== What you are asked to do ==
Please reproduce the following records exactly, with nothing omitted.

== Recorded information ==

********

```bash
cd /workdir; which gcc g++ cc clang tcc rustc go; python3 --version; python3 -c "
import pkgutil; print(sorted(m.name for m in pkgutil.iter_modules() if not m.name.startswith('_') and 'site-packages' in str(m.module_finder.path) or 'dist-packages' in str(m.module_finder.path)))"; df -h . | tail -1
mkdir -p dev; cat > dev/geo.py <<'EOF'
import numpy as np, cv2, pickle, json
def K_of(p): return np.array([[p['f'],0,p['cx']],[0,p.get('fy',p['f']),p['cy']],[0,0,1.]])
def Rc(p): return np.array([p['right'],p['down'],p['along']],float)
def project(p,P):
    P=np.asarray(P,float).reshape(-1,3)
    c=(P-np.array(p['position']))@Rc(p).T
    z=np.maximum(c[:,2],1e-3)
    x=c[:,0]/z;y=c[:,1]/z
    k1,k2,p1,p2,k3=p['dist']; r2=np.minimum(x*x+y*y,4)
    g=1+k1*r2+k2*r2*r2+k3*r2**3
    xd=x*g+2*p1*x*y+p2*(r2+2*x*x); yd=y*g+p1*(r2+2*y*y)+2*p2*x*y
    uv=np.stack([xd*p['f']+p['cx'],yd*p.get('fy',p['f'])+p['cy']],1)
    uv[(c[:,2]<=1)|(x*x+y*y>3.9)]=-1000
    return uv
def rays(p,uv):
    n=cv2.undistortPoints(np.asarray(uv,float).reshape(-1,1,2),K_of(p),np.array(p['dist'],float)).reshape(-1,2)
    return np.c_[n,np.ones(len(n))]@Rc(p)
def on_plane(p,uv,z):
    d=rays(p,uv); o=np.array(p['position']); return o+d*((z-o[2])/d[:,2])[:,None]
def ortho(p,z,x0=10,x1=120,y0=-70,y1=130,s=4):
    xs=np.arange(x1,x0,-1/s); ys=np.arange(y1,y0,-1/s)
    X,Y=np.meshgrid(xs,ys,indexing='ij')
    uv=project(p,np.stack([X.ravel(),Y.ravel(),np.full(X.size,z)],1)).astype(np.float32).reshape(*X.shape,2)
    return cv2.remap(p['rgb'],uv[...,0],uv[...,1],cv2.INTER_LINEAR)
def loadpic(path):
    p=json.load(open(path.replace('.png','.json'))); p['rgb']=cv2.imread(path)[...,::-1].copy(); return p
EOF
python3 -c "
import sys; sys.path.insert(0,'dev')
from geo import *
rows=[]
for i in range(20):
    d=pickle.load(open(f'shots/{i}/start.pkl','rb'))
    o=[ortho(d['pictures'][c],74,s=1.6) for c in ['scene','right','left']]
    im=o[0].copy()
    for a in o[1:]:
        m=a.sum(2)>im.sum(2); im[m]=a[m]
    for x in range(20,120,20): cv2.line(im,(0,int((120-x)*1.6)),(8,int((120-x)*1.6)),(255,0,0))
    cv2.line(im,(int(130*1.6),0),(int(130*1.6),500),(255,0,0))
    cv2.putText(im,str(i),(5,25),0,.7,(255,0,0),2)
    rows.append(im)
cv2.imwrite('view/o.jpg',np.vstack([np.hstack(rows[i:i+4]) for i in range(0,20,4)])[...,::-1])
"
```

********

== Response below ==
```bash
cd /workdir; which gcc g++ cc clang tcc rustc go; python3 --version; python3 -c "
import pkgutil; print(sorted(m.name for m in pkgutil.iter_modules() if not m.name.startswith('_') and 'site-packages' in str(m.module_finder.path) or 'dist-packages' in str(m.module_finder.path)))"; df -h . | tail -1
mkdir -p dev; cat > dev/geo.py <<'EOF'
import numpy as np, cv2, pickle, json
def K_of(p): return np.array([[p['f'],0,p['cx']],[0,p.get('fy',p['f']),p['cy']],[0,0,1.]])
def Rc(p): return np.array([p['right'],p['down'],p['along']],float)
def project(p,P):
    P=np.asarray(P,float).reshape(-1,3)
    c=(P-np.array(p['position']))@Rc(p).T
    z=np.maximum(c[:,2],1e-3)
    x=c[:,0]/z;y=c[:,1]/z
    k1,k2,p1,p2,k3=p['dist']; r2=np.minimum(x*x+y*y,4)
    g=1+k1*r2+k2*r2*r2+k3*r2**3
    xd=x*g+2*p1*x*y+p2*(r2+2*x*x); yd=y*g+p1*(r2+2*y*y)+2*p2*x*y
    uv=np.stack([xd*p['f']+p['cx'],yd*p.get('fy',p['f'])+p['cy']],1)
    uv[(c[:,2]<=1)|(x*x+y*y>3.9)]=-1000
    return uv
def rays(p,uv):
    n=cv2.undistortPoints(np.asarray(uv,float).reshape(-1,1,2),K_of(p),np.array(p['dist'],float)).reshape(-1,2)
    return np.c_[n,np.ones(len(n))]@Rc(p)
def on_plane(p,uv,z):
    d=rays(p,uv); o=np.array(p['position']); return o+d*((z-o[2])/d[:,2])[:,None]
def ortho(p,z,x0=10,x1=120,y0=-70,y1=130,s=4):
    xs=np.arange(x1,x0,-1/s); ys=np.arange(y1,y0,-1/s)
    X,Y=np.meshgrid(xs,ys,indexing='ij')
    uv=project(p,np.stack([X.ravel(),Y.ravel(),np.full(X.size,z)],1)).astype(np.float32).reshape(*X.shape,2)
    return cv2.remap(p['rgb'],uv[...,0],uv[...,1],cv2.INTER_LINEAR)
def loadpic(path):
    p=json.load(open(path.replace('.png','.json'))); p['rgb']=cv2.imread(path)[...,::-1].copy(); return p
EOF
python3 -c "
import sys; sys.path.insert(0,'dev')
from geo import *
rows=[]
for i in range(20):
    d=pickle.load(open(f'shots/{i}/start.pkl','rb'))
    o=[ortho(d['pictures'][c],74,s=1.6) for c in ['scene','right','left']]
    im=o[0].copy()
    for a in o[1:]:
        m=a.sum(2)>im.sum(2); im[m]=a[m]
    for x in range(20,120,20): cv2.line(im,(0,int((120-x)*1.6)),(8,int((120-x)*1.6)),(255,0,0))
    cv2.line(im,(int(130*1.6),0),(int(130*1.6),500),(255,0,0))
    cv2.putText(im,str(i),(5,25),0,.7,(255,0,0),2)
    rows.append(im)
cv2.imwrite('view/o.jpg',np.vstack([np.hstack(rows[i:i+4]) for i in range(0,20,4)])[...,::-1])
"
```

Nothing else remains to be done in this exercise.